Series: Cultural Landscapes of Chickasaw National Recreation Area

Flower Park and Black Sulphur Springs

The Flower Park and Black Sulphur Springs landscape is located in the western half of the Platt National Park National Historic Landmark District in Chickasaw National Recreation Area, Oklahoma. It is located just west of State Hwy 177 and south of Broadway Avenue. Rock Creek divides the landscape into two parts: Flower Park to the east and Black Sulphur Springs to the west.

Flower Park and Black Sulphur Springs remain one of the district’s most highly used and most charming areas. Flower Park and Black Sulphur Springs: Cultural Landscapes Inventory, NPS, 2007

Flower Park Stream (Cultural Landscapes Program, NPS, 2016)
Flower Park Stream

NPS/Cultural Landscapes Program, 2016

Flower Park is a pedestrian park. The landscape consists of wooded stream banks, upland slopes, and floodplain habitat that provide visitors a range of leisure activities. With its meandering streams, curving walkways, and pastoral quality, it is reminiscent of Romantic landscapes.

The Black Sulphur Springs area, with its crescent shaped, lake-like beach (once known as Beach Springs), has maintained its primary historic use as a place for sunbathing, wading, swimming, and picnicking. The focal point of this area is a pre-CCC era, Neo-classically styled pavilion. 

Black Sulphur Springs Pavilion (K. Ruhnke, NPS)
Black Sulphur Springs Pavilion

NPS/K. Ruhnke

Flower Park and Black Sulphur Springs are significant for their association with the former Platt National Park (a National Historic Landmark District), now part of Chickasaw National Recreation Area. The district is significant for its association with the development of national park landscapes completed during the Great Depression and funded as part of Franklin Delano Roosevelt’s “New Deal” programs. 

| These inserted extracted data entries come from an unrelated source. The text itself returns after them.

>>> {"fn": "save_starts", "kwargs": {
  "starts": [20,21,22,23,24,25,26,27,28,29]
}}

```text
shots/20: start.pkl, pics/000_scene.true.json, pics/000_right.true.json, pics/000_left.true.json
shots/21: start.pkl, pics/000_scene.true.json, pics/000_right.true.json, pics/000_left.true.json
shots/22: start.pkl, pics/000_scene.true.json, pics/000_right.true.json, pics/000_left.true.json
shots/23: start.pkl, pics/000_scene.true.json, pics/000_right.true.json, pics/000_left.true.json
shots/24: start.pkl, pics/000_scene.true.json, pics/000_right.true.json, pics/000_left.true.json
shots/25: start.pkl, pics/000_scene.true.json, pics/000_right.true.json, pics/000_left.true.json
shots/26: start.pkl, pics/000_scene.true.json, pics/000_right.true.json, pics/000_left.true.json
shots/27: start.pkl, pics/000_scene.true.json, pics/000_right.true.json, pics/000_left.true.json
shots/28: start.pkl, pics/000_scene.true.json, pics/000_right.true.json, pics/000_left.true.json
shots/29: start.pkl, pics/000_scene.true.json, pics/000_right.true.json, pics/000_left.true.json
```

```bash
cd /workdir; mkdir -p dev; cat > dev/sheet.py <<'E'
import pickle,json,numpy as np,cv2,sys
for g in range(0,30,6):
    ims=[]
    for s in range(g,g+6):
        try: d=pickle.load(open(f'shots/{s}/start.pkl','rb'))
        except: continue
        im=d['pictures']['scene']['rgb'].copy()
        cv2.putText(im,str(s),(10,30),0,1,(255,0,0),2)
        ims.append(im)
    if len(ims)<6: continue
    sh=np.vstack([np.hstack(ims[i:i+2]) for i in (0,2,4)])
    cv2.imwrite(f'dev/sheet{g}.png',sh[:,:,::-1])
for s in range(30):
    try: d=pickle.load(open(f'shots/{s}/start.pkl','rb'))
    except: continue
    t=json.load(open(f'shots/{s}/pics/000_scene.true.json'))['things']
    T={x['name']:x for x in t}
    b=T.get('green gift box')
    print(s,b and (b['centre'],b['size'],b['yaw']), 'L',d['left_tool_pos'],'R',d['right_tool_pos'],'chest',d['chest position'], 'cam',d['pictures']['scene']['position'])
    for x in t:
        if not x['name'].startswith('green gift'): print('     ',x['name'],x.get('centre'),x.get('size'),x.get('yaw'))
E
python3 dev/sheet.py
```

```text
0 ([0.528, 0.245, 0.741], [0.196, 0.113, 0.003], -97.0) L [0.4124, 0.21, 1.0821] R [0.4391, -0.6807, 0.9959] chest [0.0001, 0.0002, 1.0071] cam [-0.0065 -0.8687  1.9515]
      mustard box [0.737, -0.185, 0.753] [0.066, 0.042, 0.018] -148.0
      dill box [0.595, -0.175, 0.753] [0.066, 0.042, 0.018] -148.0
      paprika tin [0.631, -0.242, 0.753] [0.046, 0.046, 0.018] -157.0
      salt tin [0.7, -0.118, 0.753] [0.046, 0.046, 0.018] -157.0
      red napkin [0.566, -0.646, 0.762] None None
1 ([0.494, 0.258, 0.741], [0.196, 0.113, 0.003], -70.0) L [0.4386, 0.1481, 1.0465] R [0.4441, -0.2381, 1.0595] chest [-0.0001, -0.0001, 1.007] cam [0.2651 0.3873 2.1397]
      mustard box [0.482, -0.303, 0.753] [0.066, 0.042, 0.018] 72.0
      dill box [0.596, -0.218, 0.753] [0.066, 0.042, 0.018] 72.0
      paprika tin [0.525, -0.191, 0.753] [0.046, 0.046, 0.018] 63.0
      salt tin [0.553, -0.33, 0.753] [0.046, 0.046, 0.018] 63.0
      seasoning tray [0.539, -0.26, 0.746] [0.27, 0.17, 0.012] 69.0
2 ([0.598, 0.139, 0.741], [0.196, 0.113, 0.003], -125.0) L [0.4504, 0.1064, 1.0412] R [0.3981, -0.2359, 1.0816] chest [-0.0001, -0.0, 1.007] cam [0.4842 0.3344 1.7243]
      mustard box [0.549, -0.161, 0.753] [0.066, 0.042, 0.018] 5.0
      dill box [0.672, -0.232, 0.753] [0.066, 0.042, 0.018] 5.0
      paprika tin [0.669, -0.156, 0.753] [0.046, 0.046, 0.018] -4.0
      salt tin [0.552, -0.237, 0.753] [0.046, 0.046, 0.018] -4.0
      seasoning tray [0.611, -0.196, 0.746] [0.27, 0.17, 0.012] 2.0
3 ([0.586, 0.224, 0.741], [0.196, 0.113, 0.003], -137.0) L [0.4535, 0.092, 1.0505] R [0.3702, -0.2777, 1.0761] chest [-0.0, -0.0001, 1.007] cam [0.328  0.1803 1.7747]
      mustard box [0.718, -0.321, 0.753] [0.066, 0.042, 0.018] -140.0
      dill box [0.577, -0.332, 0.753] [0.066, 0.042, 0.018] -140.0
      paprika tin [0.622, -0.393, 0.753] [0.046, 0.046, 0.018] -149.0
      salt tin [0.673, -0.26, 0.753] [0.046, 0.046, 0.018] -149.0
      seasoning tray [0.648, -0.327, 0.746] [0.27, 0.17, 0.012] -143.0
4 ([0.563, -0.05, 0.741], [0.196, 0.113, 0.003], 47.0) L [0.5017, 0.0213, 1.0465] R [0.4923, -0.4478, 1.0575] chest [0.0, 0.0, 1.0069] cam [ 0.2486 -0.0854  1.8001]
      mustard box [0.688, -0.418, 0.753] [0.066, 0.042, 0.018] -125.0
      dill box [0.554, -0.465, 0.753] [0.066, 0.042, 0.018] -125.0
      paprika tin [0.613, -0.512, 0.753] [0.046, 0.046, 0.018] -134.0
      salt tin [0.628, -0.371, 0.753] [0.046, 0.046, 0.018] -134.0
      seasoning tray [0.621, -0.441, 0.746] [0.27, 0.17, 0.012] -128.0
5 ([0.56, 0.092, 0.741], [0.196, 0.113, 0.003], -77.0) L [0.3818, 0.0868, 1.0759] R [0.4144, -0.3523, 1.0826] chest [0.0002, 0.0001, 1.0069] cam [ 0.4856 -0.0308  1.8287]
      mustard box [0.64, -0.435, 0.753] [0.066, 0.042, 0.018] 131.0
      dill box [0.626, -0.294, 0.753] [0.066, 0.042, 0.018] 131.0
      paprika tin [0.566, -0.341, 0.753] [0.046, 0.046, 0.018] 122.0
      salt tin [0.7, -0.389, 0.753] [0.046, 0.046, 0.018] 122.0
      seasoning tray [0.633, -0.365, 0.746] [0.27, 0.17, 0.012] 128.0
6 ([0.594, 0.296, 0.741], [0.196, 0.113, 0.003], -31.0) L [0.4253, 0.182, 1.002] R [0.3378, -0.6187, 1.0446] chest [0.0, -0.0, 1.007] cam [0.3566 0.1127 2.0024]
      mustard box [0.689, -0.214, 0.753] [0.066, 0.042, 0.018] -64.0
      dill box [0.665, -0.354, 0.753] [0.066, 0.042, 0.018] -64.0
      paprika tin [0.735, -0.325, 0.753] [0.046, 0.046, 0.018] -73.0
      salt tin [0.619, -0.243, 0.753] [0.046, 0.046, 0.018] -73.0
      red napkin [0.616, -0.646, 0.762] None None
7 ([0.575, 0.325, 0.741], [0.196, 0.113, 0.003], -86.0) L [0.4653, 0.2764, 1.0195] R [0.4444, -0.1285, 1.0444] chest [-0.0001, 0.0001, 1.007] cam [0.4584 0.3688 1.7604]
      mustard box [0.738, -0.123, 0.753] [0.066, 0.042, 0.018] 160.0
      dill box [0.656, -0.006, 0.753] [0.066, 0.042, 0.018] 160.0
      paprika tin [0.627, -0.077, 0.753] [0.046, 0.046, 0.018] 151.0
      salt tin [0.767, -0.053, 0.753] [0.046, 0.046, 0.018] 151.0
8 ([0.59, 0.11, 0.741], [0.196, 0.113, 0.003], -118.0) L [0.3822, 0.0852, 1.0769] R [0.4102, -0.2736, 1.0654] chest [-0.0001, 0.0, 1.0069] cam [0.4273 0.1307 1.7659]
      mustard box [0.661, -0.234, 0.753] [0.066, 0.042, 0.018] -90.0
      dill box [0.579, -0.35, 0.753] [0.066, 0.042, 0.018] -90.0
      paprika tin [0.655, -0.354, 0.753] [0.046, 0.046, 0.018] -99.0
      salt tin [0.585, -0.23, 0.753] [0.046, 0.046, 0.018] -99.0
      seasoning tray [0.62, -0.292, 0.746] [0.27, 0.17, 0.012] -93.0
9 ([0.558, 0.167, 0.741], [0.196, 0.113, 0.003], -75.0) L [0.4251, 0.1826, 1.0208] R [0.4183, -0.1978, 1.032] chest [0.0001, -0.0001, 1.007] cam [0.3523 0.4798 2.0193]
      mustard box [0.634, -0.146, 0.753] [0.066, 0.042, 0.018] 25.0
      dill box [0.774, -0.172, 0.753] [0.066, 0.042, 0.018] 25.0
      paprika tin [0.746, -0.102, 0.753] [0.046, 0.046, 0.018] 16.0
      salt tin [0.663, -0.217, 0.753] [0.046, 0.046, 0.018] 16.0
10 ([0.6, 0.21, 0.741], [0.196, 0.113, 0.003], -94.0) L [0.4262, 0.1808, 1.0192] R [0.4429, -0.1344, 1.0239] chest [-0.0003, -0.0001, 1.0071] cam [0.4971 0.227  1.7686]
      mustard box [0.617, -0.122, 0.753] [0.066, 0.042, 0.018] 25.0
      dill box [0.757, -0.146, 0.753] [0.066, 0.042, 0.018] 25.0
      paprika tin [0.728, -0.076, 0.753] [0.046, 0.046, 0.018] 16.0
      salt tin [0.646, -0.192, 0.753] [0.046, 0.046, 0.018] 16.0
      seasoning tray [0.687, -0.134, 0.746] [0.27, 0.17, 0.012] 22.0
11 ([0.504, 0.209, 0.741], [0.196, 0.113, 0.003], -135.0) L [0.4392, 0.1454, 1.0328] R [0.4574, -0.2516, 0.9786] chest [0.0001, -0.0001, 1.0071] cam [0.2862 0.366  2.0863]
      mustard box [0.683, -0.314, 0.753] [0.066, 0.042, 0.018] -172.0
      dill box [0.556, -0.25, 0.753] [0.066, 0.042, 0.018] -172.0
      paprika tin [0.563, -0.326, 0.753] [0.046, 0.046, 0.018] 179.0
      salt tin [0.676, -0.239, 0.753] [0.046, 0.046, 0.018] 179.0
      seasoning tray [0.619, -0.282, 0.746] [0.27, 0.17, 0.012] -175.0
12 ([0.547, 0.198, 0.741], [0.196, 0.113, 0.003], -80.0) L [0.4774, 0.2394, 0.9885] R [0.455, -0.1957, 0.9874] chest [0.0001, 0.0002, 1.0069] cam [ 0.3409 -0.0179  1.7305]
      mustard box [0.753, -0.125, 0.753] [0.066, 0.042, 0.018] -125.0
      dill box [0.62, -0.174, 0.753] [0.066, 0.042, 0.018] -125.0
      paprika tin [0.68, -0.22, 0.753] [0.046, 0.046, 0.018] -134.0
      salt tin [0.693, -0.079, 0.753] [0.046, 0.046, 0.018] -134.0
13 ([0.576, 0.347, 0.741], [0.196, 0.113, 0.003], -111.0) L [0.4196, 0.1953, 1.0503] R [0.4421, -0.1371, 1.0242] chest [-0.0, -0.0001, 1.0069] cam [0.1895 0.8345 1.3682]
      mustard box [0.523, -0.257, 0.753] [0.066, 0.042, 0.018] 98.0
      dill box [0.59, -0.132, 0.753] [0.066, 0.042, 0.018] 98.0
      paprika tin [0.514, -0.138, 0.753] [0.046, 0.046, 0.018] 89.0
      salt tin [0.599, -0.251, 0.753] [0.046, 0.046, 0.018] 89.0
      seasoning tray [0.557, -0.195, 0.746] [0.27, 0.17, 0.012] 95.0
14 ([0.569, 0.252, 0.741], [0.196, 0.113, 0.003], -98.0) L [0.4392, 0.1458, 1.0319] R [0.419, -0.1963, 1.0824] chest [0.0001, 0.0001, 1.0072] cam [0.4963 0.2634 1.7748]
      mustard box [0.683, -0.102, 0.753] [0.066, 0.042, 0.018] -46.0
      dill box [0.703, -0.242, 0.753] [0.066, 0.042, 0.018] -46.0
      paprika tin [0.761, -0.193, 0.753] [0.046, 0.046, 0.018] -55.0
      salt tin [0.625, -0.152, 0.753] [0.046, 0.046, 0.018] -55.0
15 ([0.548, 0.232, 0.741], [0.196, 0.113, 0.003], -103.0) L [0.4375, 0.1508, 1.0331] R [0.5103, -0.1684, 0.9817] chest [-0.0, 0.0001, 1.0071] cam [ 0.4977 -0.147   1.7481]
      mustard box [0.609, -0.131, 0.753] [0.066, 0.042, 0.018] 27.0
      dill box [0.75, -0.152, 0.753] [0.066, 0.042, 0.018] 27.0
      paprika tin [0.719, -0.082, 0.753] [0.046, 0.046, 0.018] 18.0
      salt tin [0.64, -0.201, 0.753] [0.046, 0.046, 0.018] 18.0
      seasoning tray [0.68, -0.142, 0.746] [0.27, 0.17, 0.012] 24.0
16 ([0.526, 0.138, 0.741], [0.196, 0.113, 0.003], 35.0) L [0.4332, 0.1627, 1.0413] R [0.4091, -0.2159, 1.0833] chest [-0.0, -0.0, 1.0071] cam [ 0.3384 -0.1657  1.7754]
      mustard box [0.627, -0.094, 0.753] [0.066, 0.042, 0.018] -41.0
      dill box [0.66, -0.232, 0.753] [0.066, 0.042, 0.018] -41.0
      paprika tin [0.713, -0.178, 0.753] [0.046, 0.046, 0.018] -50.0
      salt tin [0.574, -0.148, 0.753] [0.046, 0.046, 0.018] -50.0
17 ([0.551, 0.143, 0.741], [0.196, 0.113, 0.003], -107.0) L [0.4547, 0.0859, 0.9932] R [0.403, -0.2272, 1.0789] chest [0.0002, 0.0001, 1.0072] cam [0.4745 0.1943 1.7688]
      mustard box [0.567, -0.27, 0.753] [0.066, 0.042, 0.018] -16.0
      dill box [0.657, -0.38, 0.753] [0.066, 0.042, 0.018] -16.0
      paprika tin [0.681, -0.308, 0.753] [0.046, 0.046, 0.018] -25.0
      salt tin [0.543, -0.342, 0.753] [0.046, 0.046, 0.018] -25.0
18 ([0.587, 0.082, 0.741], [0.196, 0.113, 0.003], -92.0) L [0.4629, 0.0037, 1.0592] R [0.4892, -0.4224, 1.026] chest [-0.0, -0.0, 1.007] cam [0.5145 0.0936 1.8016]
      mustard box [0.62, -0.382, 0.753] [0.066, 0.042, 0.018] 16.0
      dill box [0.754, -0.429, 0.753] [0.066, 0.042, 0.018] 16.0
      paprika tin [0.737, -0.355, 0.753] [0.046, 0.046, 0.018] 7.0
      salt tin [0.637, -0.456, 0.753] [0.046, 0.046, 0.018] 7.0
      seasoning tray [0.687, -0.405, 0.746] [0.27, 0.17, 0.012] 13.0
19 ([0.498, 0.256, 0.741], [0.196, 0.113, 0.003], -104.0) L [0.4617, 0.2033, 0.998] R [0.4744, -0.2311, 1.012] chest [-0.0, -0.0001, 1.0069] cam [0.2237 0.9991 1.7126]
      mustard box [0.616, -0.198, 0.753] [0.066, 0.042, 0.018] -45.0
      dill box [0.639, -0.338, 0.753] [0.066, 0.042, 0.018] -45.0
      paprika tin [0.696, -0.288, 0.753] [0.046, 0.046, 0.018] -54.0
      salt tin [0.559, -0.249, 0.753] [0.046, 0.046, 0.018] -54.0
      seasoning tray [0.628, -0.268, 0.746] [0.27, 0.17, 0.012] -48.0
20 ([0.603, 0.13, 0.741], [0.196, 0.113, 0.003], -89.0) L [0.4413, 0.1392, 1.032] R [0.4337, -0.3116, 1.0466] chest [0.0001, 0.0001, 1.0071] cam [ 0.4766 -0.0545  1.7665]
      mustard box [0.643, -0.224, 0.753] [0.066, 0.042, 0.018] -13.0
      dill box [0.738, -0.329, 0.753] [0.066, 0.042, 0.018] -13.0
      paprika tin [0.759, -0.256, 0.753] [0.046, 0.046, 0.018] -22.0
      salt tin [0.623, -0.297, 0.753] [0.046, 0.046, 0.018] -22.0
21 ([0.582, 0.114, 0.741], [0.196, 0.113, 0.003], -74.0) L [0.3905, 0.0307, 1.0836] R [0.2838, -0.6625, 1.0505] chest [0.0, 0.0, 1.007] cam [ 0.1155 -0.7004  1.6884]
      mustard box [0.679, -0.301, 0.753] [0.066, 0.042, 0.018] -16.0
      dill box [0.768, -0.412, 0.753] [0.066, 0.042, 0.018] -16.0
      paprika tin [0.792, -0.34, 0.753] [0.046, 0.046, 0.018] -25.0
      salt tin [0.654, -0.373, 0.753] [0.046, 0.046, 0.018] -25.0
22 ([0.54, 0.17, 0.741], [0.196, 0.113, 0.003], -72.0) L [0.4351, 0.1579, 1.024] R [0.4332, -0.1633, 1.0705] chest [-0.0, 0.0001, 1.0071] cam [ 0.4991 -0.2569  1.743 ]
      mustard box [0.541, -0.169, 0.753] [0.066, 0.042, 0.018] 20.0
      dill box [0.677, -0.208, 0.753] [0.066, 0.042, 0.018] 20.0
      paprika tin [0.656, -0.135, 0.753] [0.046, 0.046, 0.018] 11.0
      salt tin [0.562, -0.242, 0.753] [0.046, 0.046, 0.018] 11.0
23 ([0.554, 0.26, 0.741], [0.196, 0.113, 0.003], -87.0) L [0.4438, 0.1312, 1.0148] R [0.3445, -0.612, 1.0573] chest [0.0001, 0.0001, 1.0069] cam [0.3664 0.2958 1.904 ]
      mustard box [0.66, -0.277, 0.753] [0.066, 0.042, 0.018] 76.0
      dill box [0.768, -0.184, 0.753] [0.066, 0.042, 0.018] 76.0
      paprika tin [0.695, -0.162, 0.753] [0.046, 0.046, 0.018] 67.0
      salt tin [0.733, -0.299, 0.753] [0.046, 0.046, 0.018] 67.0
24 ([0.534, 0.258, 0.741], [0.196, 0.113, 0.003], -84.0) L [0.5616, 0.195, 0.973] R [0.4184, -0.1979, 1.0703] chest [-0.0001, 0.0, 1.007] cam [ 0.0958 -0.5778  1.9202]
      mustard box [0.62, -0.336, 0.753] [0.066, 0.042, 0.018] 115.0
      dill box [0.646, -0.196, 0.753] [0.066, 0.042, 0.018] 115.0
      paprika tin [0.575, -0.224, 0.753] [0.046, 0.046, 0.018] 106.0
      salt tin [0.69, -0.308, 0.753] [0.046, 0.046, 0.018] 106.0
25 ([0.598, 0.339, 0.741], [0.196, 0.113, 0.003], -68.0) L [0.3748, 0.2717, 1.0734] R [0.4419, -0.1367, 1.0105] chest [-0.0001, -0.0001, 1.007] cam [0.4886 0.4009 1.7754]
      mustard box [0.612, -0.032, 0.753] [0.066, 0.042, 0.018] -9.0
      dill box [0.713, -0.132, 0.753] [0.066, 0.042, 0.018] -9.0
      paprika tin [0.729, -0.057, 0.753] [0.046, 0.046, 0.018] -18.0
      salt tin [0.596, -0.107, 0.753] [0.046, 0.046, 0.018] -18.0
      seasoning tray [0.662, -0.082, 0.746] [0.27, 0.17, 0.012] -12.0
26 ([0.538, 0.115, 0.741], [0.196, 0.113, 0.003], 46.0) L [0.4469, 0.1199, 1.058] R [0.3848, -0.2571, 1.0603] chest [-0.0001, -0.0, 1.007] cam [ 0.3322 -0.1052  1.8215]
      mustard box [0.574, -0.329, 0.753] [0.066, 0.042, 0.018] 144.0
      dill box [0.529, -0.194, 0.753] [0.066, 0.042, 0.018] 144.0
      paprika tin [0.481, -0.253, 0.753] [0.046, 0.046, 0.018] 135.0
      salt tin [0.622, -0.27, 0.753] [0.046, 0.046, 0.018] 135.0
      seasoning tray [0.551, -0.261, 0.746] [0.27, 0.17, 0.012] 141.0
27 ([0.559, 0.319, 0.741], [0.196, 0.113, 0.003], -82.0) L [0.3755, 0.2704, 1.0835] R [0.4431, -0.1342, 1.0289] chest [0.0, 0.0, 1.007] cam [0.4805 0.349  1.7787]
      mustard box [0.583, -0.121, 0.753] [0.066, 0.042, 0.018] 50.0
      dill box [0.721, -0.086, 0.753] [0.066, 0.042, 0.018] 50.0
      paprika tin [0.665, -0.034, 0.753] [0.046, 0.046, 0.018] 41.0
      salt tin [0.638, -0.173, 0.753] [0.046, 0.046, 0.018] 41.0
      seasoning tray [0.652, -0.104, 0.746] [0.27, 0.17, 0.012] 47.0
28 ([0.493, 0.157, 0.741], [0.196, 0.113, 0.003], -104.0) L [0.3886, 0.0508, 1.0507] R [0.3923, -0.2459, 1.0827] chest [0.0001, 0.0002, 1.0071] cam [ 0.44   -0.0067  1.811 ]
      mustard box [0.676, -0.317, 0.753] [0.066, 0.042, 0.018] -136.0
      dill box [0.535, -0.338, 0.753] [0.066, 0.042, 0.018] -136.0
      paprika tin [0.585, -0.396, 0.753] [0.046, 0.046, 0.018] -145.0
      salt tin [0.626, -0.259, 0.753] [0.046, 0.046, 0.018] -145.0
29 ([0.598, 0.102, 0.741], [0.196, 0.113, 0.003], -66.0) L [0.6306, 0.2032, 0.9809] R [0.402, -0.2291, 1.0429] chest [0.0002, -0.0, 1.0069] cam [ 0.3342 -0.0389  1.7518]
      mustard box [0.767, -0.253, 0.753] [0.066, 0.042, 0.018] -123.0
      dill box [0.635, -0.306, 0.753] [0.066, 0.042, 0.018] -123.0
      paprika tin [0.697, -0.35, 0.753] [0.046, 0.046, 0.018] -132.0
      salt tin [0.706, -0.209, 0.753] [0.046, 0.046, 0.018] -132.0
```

The district embodies characteristics of the type, period, and methods of construction typical of the “Rustic style” of park design developed by the National Park Service in the years between World War I and World War II (1916-1942) under the leadership of Thomas Vint. In general terms, Rustic park design limited development to preserve natural scenery, and buildings and structures were designed in harmony with the natural landscape. This meant using hand craftsmanship, local architectural styles and natural materials such as stone, wood, and native plants in the design of each park structure or element. 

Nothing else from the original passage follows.